What potential exists for developing phospho-specific HSFA2D antibodies, and what insights could they provide?

Developing phospho-specific HSFA2D antibodies represents a significant opportunity to advance understanding of this transcription factor's regulation. Transcription factors are often regulated by phosphorylation, which can alter their DNA binding affinity, protein interactions, stability, and subcellular localization. Bioinformatic analysis of HSFA2D sequences reveals several predicted phosphorylation sites, particularly within the DNA-binding and transcriptional activation domains. Phospho-specific antibodies targeting these sites could provide several key insights:

  • Dynamic regulation: Tracking phosphorylation status during environmental stress responses and developmental transitions

  • Kinase pathways: Identifying which signaling cascades regulate HSFA2D activity

  • Functional consequences: Determining how phosphorylation affects DNA binding specificity through phospho-ChIP-seq

  • Protein interactions: Revealing phosphorylation-dependent protein partners through comparative co-IP experiments

  • Subcellular localization: Monitoring how phosphorylation influences nuclear import/export

Development of these antibodies requires identifying the most biologically relevant phosphorylation sites through mass spectrometry analysis of HSFA2D immunoprecipitated from plants under various conditions, followed by careful validation of antibody specificity using phosphatase treatments and phospho-mimetic/phospho-dead HSFA2D mutants.

How can comparative analysis of HSFA2D across different crop species inform agricultural optimization strategies?

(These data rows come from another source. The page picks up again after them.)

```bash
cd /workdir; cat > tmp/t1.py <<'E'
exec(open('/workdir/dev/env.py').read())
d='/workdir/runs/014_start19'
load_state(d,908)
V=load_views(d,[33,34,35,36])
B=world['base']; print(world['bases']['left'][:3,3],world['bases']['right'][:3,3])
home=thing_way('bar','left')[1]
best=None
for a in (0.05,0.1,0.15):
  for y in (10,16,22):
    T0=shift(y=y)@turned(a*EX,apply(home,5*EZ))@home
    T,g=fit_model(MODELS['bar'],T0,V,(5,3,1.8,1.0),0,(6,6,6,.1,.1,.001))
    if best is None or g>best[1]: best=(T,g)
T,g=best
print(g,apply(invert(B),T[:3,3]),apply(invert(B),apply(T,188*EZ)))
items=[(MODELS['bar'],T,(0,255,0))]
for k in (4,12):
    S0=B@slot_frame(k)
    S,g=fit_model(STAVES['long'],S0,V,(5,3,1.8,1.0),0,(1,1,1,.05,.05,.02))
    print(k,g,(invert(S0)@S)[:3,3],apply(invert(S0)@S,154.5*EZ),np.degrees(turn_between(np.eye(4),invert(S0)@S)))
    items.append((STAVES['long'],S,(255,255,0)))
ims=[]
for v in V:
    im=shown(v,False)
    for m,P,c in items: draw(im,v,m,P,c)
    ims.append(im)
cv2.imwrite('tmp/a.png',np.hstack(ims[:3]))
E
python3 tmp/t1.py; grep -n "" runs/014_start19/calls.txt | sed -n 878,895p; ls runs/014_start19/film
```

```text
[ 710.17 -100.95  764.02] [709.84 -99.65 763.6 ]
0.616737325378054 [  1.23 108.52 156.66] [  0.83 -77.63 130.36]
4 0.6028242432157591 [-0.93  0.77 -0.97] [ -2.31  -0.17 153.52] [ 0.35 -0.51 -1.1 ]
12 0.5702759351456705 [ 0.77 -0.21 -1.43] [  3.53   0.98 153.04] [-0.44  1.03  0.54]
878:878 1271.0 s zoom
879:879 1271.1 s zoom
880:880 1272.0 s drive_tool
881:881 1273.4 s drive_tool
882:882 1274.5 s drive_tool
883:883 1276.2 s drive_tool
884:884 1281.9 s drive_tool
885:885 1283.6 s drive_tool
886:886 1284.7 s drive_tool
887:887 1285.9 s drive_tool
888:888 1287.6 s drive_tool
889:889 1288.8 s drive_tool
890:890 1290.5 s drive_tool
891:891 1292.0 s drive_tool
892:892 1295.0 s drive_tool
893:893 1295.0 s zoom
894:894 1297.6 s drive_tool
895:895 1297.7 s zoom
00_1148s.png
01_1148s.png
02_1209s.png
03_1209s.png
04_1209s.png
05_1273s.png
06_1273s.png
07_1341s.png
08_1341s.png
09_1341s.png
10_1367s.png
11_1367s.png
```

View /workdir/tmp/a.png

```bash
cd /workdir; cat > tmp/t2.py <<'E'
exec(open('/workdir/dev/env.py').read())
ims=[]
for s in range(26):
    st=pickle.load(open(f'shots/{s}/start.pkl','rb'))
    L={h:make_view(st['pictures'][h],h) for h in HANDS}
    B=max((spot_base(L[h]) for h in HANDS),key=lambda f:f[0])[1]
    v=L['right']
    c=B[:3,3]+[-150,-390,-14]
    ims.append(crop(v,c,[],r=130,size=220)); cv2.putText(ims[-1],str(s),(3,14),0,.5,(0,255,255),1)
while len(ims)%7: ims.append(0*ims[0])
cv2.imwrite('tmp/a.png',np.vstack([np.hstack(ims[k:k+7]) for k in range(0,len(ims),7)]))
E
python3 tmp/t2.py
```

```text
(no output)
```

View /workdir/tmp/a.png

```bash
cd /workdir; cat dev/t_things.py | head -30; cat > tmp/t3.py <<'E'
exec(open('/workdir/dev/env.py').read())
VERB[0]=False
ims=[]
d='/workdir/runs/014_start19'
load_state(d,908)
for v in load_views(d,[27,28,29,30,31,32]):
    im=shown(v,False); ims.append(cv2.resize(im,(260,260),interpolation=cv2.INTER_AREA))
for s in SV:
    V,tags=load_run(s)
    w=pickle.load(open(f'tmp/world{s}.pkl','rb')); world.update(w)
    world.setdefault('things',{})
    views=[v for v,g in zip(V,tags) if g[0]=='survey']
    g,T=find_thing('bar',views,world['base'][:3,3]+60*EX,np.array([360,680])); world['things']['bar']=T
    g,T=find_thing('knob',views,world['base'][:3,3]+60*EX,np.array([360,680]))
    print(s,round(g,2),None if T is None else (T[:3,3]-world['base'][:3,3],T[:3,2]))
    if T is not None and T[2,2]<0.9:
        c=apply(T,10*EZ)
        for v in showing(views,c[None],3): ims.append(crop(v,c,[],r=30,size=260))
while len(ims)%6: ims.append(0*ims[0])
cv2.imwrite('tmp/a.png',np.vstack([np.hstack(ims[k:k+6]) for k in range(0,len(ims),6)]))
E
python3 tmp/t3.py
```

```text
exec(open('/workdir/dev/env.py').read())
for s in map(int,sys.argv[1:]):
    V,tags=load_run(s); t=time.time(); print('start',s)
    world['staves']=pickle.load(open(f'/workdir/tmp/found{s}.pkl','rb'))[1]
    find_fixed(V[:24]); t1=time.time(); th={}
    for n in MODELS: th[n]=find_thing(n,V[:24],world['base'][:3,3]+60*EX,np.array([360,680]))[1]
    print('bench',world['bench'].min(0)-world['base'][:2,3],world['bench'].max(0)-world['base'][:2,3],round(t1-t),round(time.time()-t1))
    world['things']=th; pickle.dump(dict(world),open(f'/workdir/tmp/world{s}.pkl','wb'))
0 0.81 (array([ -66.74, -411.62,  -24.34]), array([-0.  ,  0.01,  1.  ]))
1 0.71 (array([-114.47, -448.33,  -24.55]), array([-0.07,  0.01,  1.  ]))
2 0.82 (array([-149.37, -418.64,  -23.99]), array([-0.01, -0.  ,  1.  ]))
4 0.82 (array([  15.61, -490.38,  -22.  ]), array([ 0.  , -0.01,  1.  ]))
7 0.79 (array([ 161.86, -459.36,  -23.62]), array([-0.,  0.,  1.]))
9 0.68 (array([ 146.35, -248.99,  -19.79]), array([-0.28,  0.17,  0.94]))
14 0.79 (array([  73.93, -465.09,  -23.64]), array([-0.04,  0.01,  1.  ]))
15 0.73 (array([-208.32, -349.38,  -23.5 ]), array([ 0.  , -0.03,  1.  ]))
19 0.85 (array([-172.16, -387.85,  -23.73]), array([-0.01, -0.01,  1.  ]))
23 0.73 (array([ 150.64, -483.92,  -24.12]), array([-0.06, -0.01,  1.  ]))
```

Comparative analysis of HSFA2D across crop species, facilitated by species-appropriate antibodies, can significantly inform agricultural optimization strategies. HSFA2D's role in regulating tiller angle and potentially stress responses makes it an attractive target for crop improvement programs . Researchers should develop a multi-species antibody toolbox targeting conserved HSFA2D epitopes, enabling comparative studies across major grass crops like wheat, barley, maize, and sorghum. These antibodies can facilitate:

  • Protein expression profiling across species, identifying correlations between HSFA2D levels and favorable architectural traits

  • ChIP-seq analysis across species to compare conserved versus species-specific regulatory targets

  • Co-immunoprecipitation to identify species-specific interaction partners that might explain phenotypic differences

  • Immunohistochemistry to compare tissue-specific expression patterns during development

Researchers should correlate molecular findings with field-relevant phenotypes like planting density tolerance, light interception efficiency, and yield under various environmental conditions. This comparative approach can identify both conserved HSFA2D functions suitable for broad crop engineering strategies and species-specific mechanisms that require tailored approaches. The resulting knowledge can inform precision breeding programs and gene editing strategies to optimize plant architecture for increased crop productivity in diverse agricultural contexts.